Using Batch Processing (JBeret) with a Clustering of nodes sharing the same Job Repository in JBoss EAP 8

Updated -

The Batch Processing specification JSR-325 does not define cluster awareness, but clustered EAP nodes can be configured to use the same Job Repository.

Configure the batch-jberet subsystem to use a jdbc repository

This example uses MyDatasource which would be a datasource defined in the datasources subsystem.
These commands will configure the batch-jberet subsystem to use a datasource for the job repository instead of the default in-memory repository.

/subsystem=batch-jberet/jdbc-job-repository=jdbc:add(data-source=MyDatasource)
/subsystem=batch-jberet:write-attribute(name=default-job-repository,value=jdbc)

The commands result in this configuration:

        <subsystem xmlns="urn:jboss:domain:batch-jberet:3.0">
            <default-job-repository name="jdbc"/>
            ...
            <job-repository name="jdbc">
                <jdbc data-source="MyDatasource"/>
            </job-repository>
            ...
        </subsystem>

Restarting a Job

To avoid restarting a job execution that is currently running in another node, set jberet.restart.mode job parameters to strict when restarting:

final Properties properties = new Properties();
properties.setProperty("jberet.restart.mode", "strict");
final long restartId = jobOperator.restart(oldId, properties);

JBeret has a feature that supports restarting a previous job execution that was abruptly terminated and stuck in status like STARTED. This can be caused by a jvm or system crash. When restarting a job execution with STARTED stauts, jberet still checks if it is running. So this problem of duplicate executions caused by restarting will not happen when restarting in the same node. But when restarting such a job execution in another node, the conditions resembles restarting after a crash, so jberet mistakenly honors user's instruction to restart.

To restart from CLI:

/deployment=batch-example.war/subsystem=batch-jberet:restart-job(execution-id=57)

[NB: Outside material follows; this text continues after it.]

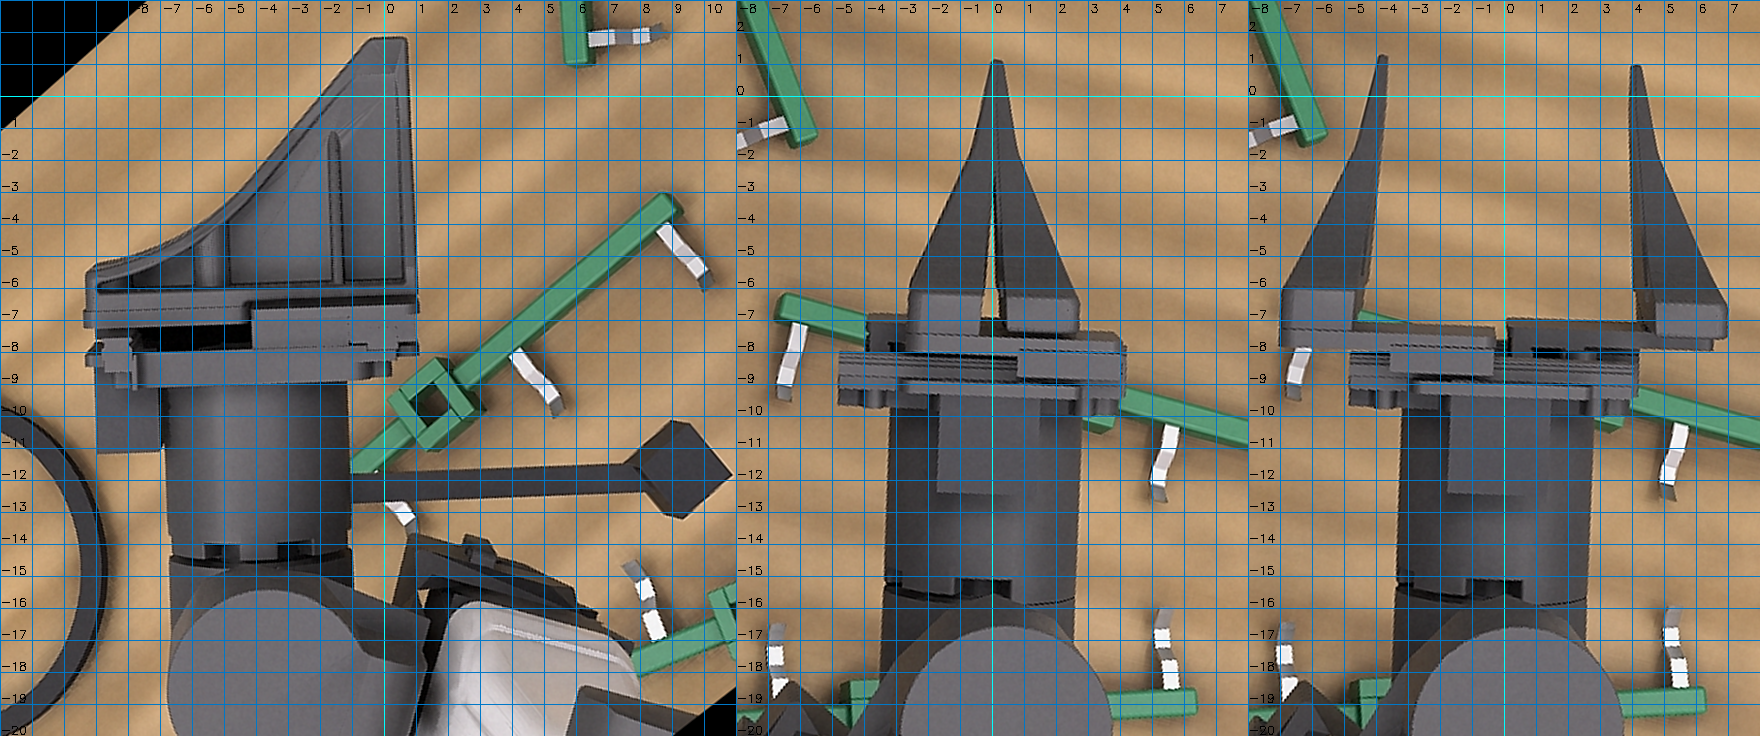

Restart specifying jberet.restart.mode=strict :

/deployment=batch-example.war/subsystem=batch-jberet:restart-job(execution-id=57, properties={jberet.restart.mode=strict})

Start a job

/deployment=batch-example.war/subsystem=batch-jberet:start-job(job-xml-name=numbers)

Stop a job

/deployment=batch-example.war/subsystem=batch-jberet:stop-job(execution-id=1)

Check the status of a job

/deployment=batch-example.war/subsystem=batch-jberet/job=numbers/execution=1:read-resource(include-runtime, recursive)
{
    "outcome" => "success",
    "result" => {
        "batch-status" => "STOPPED",
        "create-time" => "2020-10-29T19:33:13.843-0400",
        "end-time" => "2020-10-29T19:33:30.258-0400",
        "exit-status" => "STOPPED",
        "instance-id" => 1L,
        "last-updated-time" => "2020-10-29T19:33:30.258-0400",
        "start-time" => "2020-10-29T19:33:13.853-0400"
    }
}

Notes

  • The CLI commands use batch-example.war which is an example, when running the commands this would be replaced with the application name that contains your Batch Processing annotated classes.